Старые колодцы - страница 52
«…Расставаясь с вами, прежде чем вполне успел достигнуть моей цели, буду иметь утешение в том, что оставался верным моим началам, буду счастлив тем, что если и не довел еще ни одного из вас до истинного счастья, то, по крайней мере, ни одного не сделал несчастным.
Итак, прощайте, служите верно науке и правде и живите так, чтобы и вы, состарившись, могли безупречно вспомнить вашу и уважать чужую молодость (Киев. 1861 г. Апрель 9)».
Прошло много лет со дня незаслуженной опалы. Русское общество по случаю 50-летия его трудов вспомнило Пирогова. Николая Ивановича вызвали в столицы, говорили высокие слова, награждали.
Но ему уже ничего этого не надо было. Он устал, рвался в свое село Вишня, ныне Винницкой области Украины, тогда Малороссии. Через полгода после юбилея он умер и похоронен в склепе там же.
Пошел ли впрок исторический урок судьбы выдающегося сына России, хотя бы с опозданием на сто с лишним лет? Я много времени посвящаю современной школе: даю Пушкинские уроки в Тынде, не торопясь, беседую с учителями в Варваровке и Ивановке, в Благовещенске. В моей 9-й гимназии в Свободном я объявил литературные конкурсы на лучшие сочинения о России, о малой родине, о родителях. Но должен сказать правду – идет деградация духовная и нравственная. Как ей противостоять? И кто сможет противостоять?
Наследие Пирогова корневое. Остается припадать благодарно к его томам, которые одиноко стоят на полках в областной научной библиотеке. А в библиотеке Педагогического университета – печальное открытие – вообще нет сочинений Николая Ивановича Пирогова. Впрочем, если БГПУ носит имя М.И.Калинина, то ни к чему в фондах его библиотеки хранить Пирогова…
Сентябрь – ноябрь 2006 года, Благовещенск.
В основу публикации положен доклад автора о Н.И. Пирогове
на первых региональных Педагогических чтениях
в Благовещенске (ноябрь 2006 года)
Три сотки
Дом на Шатковской, рубленый на скорую руку в двадцатых годах, – родной мой дом. Я бы припал щекой к темным бревнам, пропахшим солнцем и укропом. Но снесли колыбель в одночасье, чтобы на том же месте поднять казенное здание санэпидемстанции.
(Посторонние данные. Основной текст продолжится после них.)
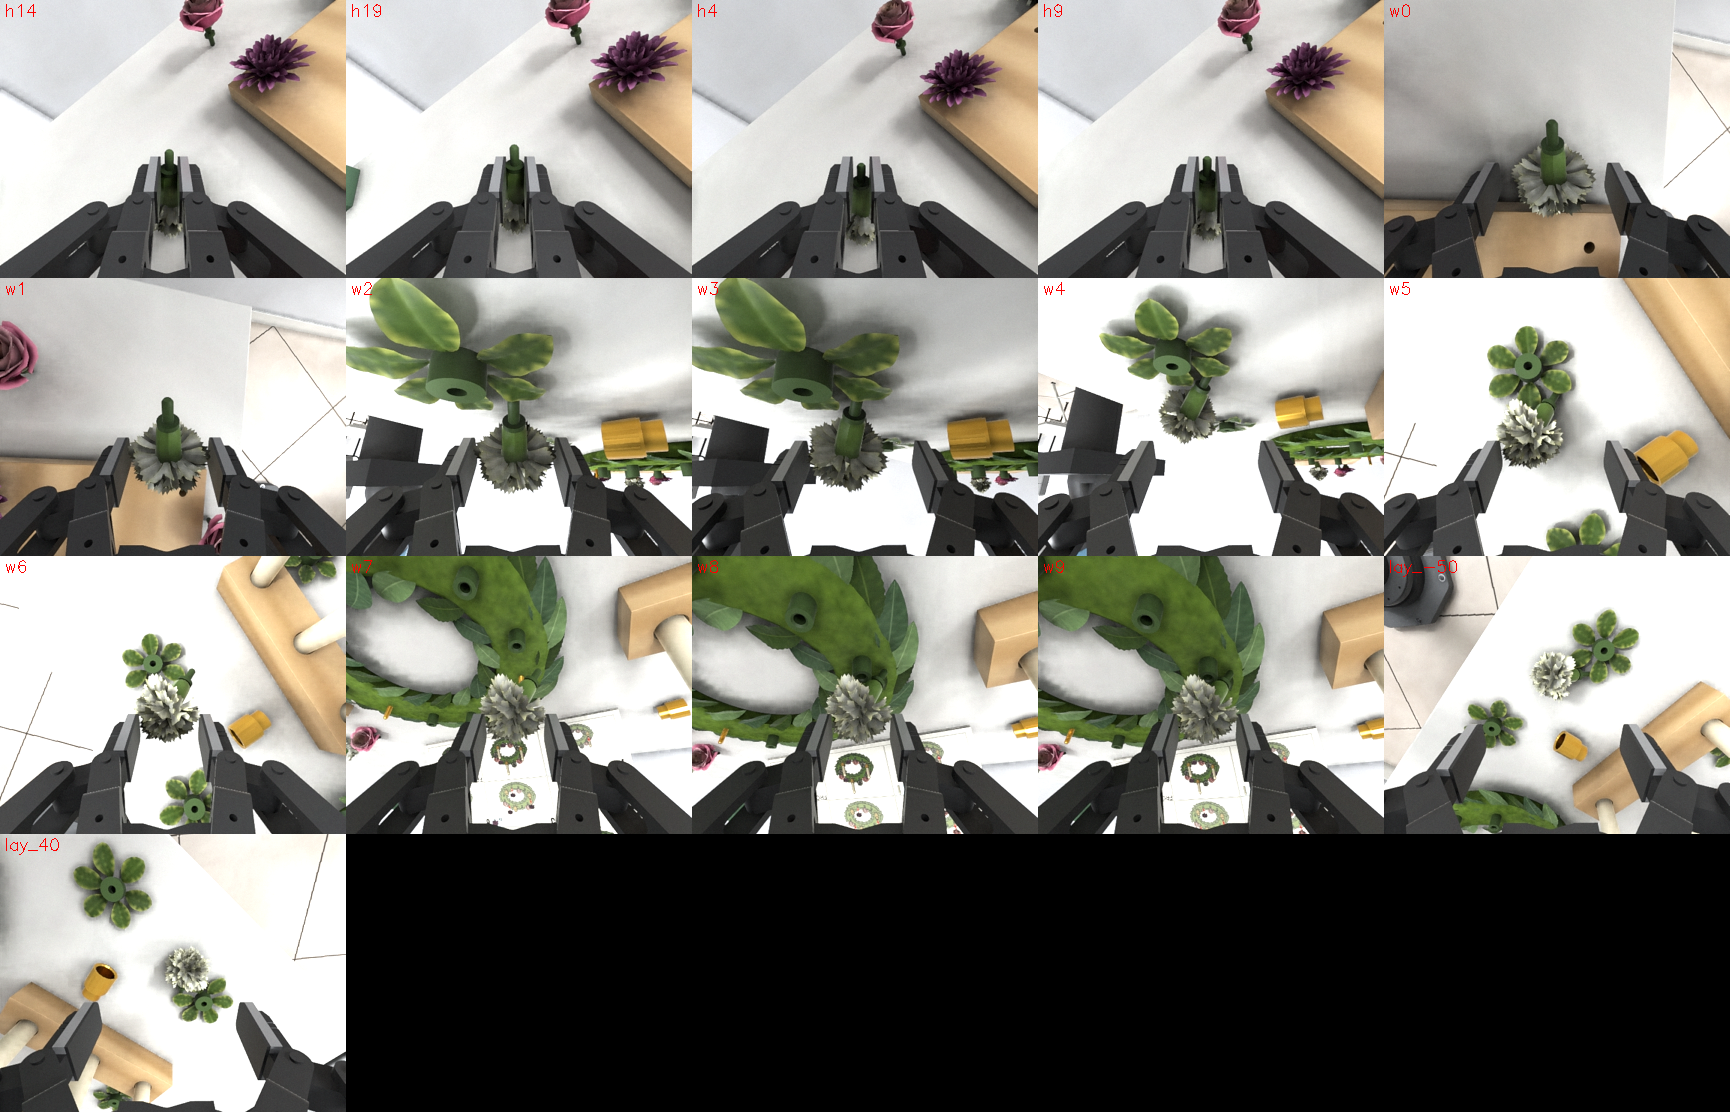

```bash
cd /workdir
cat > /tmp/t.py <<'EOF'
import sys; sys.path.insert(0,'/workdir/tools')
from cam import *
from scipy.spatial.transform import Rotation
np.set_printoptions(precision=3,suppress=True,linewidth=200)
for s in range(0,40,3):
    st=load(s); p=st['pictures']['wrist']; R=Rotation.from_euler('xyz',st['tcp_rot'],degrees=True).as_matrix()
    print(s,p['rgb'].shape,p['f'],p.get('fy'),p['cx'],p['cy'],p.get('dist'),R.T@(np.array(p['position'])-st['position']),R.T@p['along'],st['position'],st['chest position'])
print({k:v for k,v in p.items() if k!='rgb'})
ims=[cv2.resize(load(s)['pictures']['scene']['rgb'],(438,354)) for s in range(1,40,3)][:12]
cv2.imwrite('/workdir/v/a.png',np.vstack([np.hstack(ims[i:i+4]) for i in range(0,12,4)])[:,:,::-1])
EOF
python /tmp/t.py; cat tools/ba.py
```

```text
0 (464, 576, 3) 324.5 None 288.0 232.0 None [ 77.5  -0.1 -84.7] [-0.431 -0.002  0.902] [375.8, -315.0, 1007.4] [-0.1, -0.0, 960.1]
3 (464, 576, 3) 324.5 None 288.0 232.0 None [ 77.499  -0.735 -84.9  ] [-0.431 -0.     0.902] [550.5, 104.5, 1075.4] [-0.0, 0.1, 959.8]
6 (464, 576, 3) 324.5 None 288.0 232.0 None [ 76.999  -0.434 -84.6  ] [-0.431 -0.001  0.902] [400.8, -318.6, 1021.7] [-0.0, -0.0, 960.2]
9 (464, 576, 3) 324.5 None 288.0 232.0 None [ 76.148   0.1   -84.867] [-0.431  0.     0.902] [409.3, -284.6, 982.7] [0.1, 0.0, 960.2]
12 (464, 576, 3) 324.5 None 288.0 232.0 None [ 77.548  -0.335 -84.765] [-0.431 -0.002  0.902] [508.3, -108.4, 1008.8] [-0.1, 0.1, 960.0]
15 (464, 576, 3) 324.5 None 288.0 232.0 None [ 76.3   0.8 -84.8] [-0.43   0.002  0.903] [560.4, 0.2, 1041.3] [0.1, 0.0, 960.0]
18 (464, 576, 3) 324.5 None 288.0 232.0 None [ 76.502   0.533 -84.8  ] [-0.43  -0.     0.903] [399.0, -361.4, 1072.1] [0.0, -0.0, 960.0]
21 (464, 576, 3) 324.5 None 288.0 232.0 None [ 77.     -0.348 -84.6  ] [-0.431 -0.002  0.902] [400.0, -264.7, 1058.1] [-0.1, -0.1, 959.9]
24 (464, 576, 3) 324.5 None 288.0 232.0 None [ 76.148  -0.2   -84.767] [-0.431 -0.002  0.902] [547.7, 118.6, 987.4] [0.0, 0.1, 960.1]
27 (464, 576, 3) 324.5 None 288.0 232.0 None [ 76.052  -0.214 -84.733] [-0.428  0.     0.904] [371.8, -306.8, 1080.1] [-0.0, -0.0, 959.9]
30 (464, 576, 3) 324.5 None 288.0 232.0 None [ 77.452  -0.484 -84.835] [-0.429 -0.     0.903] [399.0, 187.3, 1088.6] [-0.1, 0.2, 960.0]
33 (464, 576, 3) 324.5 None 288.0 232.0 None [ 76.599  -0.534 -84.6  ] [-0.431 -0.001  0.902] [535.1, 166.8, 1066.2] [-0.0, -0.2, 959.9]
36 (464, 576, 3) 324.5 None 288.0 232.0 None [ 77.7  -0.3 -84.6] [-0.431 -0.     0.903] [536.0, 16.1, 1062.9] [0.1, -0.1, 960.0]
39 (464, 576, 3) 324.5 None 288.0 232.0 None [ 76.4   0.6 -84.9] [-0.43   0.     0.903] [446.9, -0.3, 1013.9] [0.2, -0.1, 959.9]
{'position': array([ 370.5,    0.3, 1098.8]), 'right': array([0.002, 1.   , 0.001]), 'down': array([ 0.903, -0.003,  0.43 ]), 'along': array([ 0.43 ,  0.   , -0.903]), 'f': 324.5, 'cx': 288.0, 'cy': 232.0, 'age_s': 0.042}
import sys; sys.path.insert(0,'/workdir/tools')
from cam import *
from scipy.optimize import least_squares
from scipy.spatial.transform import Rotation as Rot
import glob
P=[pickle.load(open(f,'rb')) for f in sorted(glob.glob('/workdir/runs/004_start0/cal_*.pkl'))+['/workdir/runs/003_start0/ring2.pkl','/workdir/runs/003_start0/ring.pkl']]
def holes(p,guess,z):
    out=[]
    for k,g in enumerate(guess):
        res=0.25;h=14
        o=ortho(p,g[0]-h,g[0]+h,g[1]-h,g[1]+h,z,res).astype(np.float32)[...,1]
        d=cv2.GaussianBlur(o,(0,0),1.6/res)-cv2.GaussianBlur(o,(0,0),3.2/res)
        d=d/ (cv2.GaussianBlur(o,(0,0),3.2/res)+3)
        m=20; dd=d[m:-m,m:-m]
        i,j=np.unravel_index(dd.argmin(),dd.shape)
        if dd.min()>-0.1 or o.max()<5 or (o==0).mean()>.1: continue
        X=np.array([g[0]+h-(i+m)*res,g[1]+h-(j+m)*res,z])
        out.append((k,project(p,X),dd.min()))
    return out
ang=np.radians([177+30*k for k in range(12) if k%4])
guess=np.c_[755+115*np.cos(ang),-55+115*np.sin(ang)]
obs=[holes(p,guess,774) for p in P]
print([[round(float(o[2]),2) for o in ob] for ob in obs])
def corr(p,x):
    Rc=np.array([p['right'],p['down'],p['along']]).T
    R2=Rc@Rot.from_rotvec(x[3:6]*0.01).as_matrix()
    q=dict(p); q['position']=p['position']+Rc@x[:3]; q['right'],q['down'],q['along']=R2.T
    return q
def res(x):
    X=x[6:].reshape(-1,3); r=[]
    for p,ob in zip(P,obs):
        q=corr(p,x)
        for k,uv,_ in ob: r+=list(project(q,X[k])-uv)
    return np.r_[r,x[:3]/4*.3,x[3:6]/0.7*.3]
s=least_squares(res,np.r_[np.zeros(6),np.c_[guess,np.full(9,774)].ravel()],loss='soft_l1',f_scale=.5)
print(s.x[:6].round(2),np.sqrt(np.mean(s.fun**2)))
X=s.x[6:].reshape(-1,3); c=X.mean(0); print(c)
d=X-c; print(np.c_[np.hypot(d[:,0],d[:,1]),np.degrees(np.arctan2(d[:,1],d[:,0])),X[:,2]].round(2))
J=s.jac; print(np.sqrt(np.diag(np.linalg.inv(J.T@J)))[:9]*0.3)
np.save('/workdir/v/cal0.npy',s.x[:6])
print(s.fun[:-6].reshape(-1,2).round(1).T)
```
Когда доводится бывать в Свободном, иду в город с железнодорожного вокзала пешком и стою молча, будто на погосте, возле станции, стараясь не видеть белых стен, а видеть четыре замшелых окна, и в кухонном окне мамин лик, в очечках, дробные морщины и кроткую ее улыбку.
До Шатковской мы ютились на К-й, в доме на две семьи. Двадцать пять квадратных метров, и там теснились мама с отцом и нас четверо. «Нас» для солидности говорю. Мне, последышу, было в ту пору год, да два, да три года, места занимал мало. Зато братьям исполнилось двенадцать и четырнадцать лет, а сестре Ге -ре тринадцать, самый подвижный возраст. Хорошо лето и теплынь на дворе, улица в ромашке. Автомобилей тогда может штук пять бегало по Сталинской. А К-я безопасная, тихохонькая, скамейки у палисадов. Белый разлив черемухи.
Зимой доставалось, в духоте. Папа еще поднимался, выходил подышать свежим воздухом, теперь-то я думаю, нам давал передышку. Мать открывала форточки, выскваживала тлетворный дух – отец болел туберкулезом. Однажды он попросил меня на колени, мама поднесла. А руки у отца были холодны, я помочился на него. То было последнее тепло, омывшее отца, он счастливо улыбнулся и – отошел. В день смерти папы одиннадцать месяцев исполнилось мне, голову я держал слабо, хворый уродился.